Florida Keys News
Tuesday, October 9, 2012
Study: Florida Keys lionfish population is still exploding

A recently released study of lionfish in the Florida Keys paints a bleak picture, as their population has increased sixfold in the course of a year.

However, the report does show how dive operators and recreational divers are keeping the invasive species from getting a foothold on local wrecks by targeting them with pole spears and spear guns.

In 2010, researchers estimated there were 89,000 lionfish in Keys waters. By the end of 2011, those estimates jumped to 335,000 fish, which is likely a conservative estimate since lionfish hide in the reef, said Ben Ruttenberg, fishery biologist with National Oceanic and Atmospheric Administration (NOAA) Fisheries.

For the first time since lionfish were spotted in the Keys, Ruttenberg and NOAA Fisheries have documented their population explosion throughout the Florida Keys National Marine Sanctuary. Scientists are now able to determine how quickly the invasive species is multiplying, according the September edition of the Bulletin of Marine Science.

Lionfish have been present in low numbers along the east coast of Florida since the 1980s, but were not reported in the Florida Keys until January 2009. Since that time, the average size of lionfish also has increased, the study states. Scientists expected lionfish to eventually appear and increase in abundance in the Keys, but the rate of increase is both surprising and alarming, according to the report.

"The invasion is happening quickly and progressing rapidly," said Ruttenberg.

Lionfish are voracious predators and are likely impacting native species, disrupting the ecology of the area they invade, Ruttenberg said. Lionfish have no natural predators in their invaded range in the Caribbean and Atlantic.

While the report illustrates a grim future, it shows how spear fishermen are helping to control the populations in a limited way. Artificial reefs were the only habitat category that did not see an increase in lionfish population between 2010 and 2011, the report states.

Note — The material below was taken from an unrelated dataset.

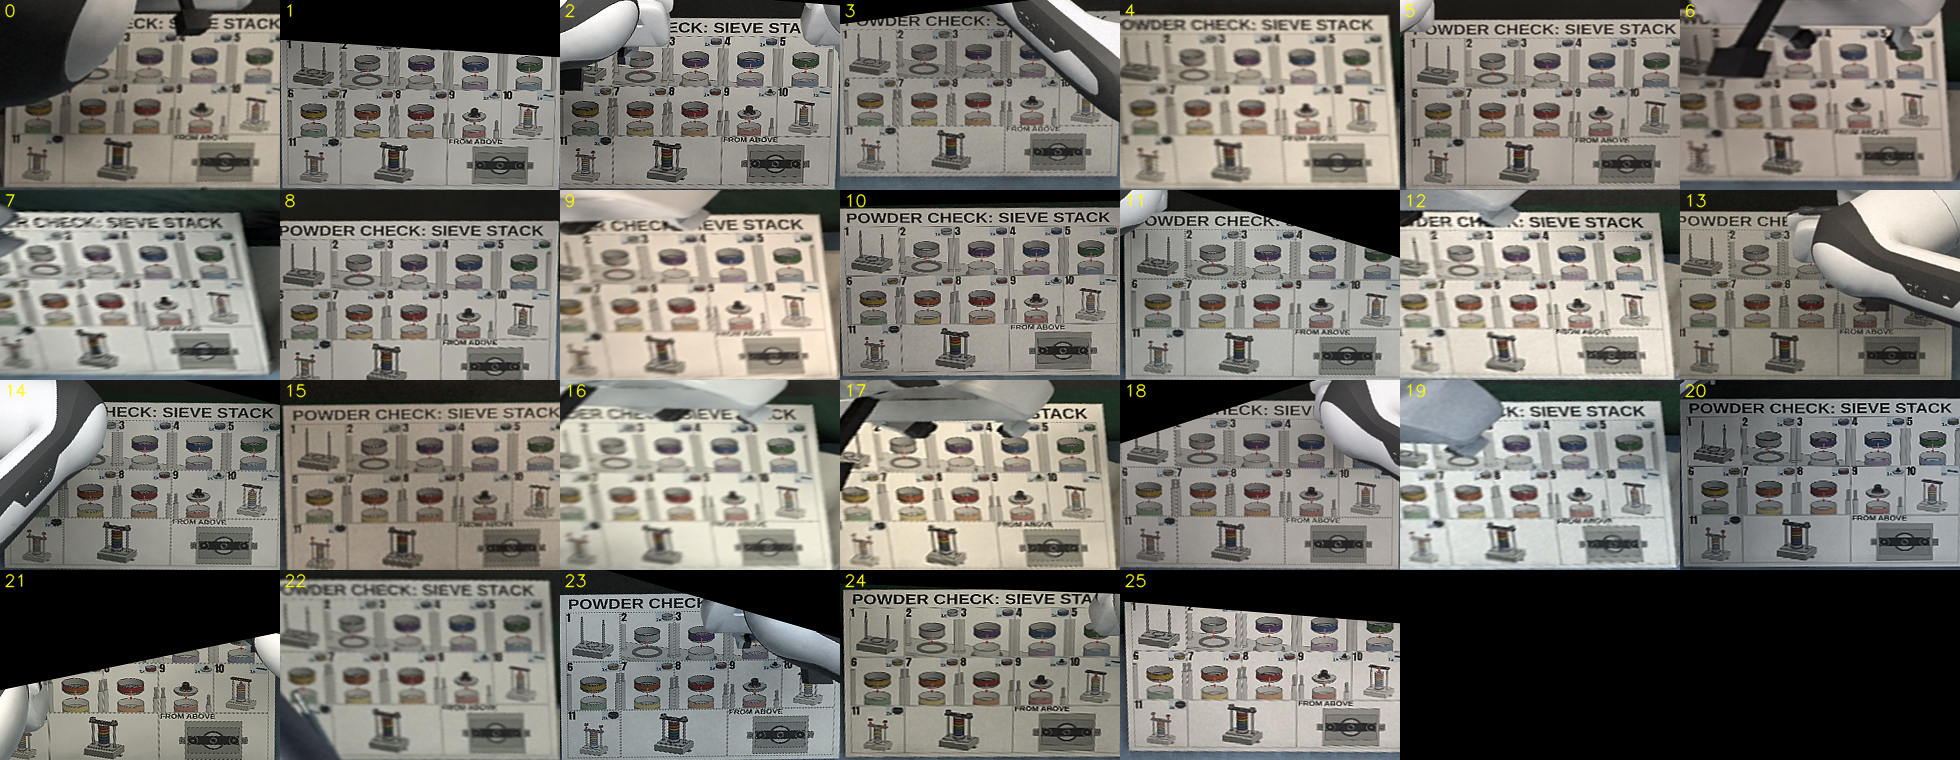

"Many recreational divers have begun carrying lionfish-removal devices such as small spears, which may partly account for the lack of increase in frequency of occurrence between 2010 and 2011 in this habitat," the report states.

One of those divers is Jason Ward, a dive master with Lost Reef Adventures in Key West. Ward's record for lionfish on the Vandenberg artificial reef is 14 in five minutes, he said. His two day record on the wreck is 24. However, he said the fish seem to be getting smarter and have begun to hide deeper in the wreck and surrounding area.

Sanctuary officials have not been shy in saying there is no closed season, no bag limit and no size limit for lionfish. The sanctuary, along with Reef Environmental Education Foundation (REEF), has conducted lionfish derbies in the past two years.

Key West Dive Master Randy Pekarik has watched the lionfish population explode on some of the deeper wrecks -- those not obtainable by many divers as they are at depths greater than 150 feet.

In 2010, Pekarik dove the USS Curb off Key West and did not see any lionfish. He dove it again six months ago and the wreck was "loaded" with the species.

"They were so thick I thought I was going to get stuck [by their venomous barbs]," Pekarik said. "They need to come up with a comprehensive plan to eradicate these."

But NOAA officials don't see that happening.

There simply will "not be enough divers to control the lionfish population," Ruttenberg said.

Keys commercial trap fishermen and restaurants are also doing their part to get the lionfish off Keys' reefs and onto people's dinner plates.

In the past year, Conch Key-based commercial lobster fisherman Gary Nichols and others have been selling lionfish to several Upper Keys restaurants. The taste and texture has been likened to that of hogfish or snapper.

Nichols has been known to bring home as many as 100 pounds of lionfish a day, selling it for $6 a pound. He has earned the nickname, "The Lion King."

Nearly all of the traps that are in water deeper than 140 feet have at least one lionfish inside, he said. Nichols' main clients are Lazy Days restaurant in Islamorada and The Conch House in Key Largo. He said they take as many as he can bring in.